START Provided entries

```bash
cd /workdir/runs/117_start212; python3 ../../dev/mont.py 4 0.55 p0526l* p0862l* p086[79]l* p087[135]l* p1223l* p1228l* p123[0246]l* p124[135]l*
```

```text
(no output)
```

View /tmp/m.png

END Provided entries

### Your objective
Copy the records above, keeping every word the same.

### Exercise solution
```bash
cd /workdir/runs/117_start212; python3 ../../dev/mont.py 4 0.55 p0526l* p0862l* p086[79]l* p087[135]l* p1223l* p1228l* p123[0246]l* p124[135]l*
```

```text
(no output)
```

View /tmp/m.png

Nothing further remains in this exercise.